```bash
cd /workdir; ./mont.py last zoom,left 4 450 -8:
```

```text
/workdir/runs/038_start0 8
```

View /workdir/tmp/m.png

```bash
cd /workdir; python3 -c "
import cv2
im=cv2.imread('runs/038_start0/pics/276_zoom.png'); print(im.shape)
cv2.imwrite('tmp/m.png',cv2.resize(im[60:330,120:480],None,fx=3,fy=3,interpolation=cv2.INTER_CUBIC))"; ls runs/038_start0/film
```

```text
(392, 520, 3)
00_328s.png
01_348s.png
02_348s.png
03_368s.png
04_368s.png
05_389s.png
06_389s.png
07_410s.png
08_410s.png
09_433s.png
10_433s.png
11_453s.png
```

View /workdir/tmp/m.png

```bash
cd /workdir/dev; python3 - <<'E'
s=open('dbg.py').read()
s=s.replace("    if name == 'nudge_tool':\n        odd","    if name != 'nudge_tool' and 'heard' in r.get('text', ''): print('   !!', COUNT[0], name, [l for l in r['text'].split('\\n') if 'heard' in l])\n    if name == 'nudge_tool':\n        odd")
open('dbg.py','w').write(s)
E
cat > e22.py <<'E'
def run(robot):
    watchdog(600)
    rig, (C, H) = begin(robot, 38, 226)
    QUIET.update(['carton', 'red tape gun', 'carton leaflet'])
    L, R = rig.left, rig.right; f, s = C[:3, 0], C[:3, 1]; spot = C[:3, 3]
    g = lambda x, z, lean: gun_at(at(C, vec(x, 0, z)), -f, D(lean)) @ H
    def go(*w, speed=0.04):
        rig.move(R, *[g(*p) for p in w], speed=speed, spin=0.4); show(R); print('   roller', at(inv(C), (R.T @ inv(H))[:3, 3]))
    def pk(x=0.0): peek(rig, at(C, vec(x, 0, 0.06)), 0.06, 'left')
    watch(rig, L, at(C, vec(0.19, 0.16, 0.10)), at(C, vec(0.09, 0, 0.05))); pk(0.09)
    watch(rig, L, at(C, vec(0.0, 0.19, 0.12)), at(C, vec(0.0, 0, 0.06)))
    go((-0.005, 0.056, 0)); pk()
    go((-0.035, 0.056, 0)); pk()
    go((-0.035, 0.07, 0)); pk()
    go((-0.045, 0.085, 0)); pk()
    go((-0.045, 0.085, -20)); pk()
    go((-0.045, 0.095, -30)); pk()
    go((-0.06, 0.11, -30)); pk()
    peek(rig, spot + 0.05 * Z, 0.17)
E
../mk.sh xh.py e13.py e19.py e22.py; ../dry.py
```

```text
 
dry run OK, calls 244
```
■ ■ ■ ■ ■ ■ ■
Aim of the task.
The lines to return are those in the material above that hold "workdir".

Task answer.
cd /workdir; ./mont.py last zoom,left 4 450 -8:
/workdir/runs/038_start0 8
View /workdir/tmp/m.png
cd /workdir; python3 -c "
View /workdir/tmp/m.png
cd /workdir/dev; python3 - <<'E'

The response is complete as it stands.